I looked away. “You won’t.”
While I began to remove my skirt, he reached out, grazing my hip. We both recoiled at the touch.
“I’ve never done this,” he said.
“Me neither.”
“Really?”
“Not like this, I haven’t.”
Inching toward me, he placed a hand on my thigh and stared at it doubtfully. While he stroked my leg, I tried to estimate how much time had passed—two, three minutes? He tugged on my skirt and my eyes closed as it fell to the floor.
“Look at me? Please?”
“I’m sorry. I just . . .”
“I know.”
Then we were both naked. I tried not to see the growing hardness between his legs. I wondered if I’d even recognize Theo’s body anymore, or if it would have also withered away.
Ernst lowered my head onto the pillow, pulled himself on top of me. Tears gathered, but I held them in.
“Marijke?”
“I’m ready.”
He sighed, rolled off, and posit
ioned himself beside me. “Just give me a minute.”
We’d been warned what would happen if the client wasn’t satisfied. My hand wavered as I reached between his legs. “Please, go ahead.”
“No, I can’t, not like this.”
“What can I do to help?”
“You—no, nothing.” He sat up, passed me my blouse and stared up at the ceiling. “In Berlin, there was a girl I’d known since we were four or five. Her mother used to do our laundry, and whenever she came over, we would build forts from the clean linen. She had the prettiest laugh, like handbells at mass.”
I hesitated before slipping on my blouse. “Where is she now?”
He looked at me with feverish eyes. “What if I never see her again? Two of my friends have dysentery, another collapsed in the quarry yesterday. I always thought she and I would get married, have four or five children.

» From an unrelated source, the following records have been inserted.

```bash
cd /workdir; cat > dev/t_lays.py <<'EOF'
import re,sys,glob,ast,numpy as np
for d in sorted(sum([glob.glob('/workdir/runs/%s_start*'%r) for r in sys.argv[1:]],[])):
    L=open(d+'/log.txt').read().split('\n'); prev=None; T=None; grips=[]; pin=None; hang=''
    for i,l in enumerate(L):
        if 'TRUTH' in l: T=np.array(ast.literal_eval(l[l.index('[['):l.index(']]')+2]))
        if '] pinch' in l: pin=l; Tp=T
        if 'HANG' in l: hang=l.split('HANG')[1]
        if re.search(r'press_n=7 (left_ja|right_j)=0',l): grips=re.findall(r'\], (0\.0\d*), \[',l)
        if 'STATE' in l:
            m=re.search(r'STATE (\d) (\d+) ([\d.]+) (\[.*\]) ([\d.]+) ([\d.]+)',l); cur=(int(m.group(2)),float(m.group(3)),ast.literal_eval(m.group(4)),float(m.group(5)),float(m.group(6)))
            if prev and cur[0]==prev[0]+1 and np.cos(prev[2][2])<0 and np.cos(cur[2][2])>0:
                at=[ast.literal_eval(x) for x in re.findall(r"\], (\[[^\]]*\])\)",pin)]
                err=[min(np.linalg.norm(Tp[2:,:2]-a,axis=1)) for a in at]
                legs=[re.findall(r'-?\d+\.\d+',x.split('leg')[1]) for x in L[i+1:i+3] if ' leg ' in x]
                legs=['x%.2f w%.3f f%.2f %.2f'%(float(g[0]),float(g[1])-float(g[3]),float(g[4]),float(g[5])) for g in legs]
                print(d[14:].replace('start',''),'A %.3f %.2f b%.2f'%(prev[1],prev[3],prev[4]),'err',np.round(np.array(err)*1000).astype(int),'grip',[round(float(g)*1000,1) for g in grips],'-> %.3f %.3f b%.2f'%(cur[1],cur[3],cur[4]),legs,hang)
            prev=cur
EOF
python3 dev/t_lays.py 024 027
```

I would have taken such good care of her.”
“I know how hard it is.”
“I’m not asking for your pity.”
“My husband is in here, somewhere.”
“Oh.” He bowed his head. “I’m sorry.” When I didn’t answer, he pulled on his trousers. “I just assumed . . . well, it doesn’t matter.”
We sat quietly, wallowing in our own shame and embarrassment. His fingers twitched against the pillowcase. Unable to stand the pained desperation in his expression, I shifted to lie down, and he curled into my back with his cheek pressed to my shoulder. I held his hand and we just lay there. After a while, a dampness crept across the back of my blouse. “Don’t cry,” I said.
“I don’t want it to end like this.”
“It won’t.” As those words left my mouth, they drifted away into nothing, but the croak in his voice gave me the resolve to offer hope, even though I had little to spare.
“What if I never touch a woman again?”
“You can’t think like that. You’ll never survive if you do.”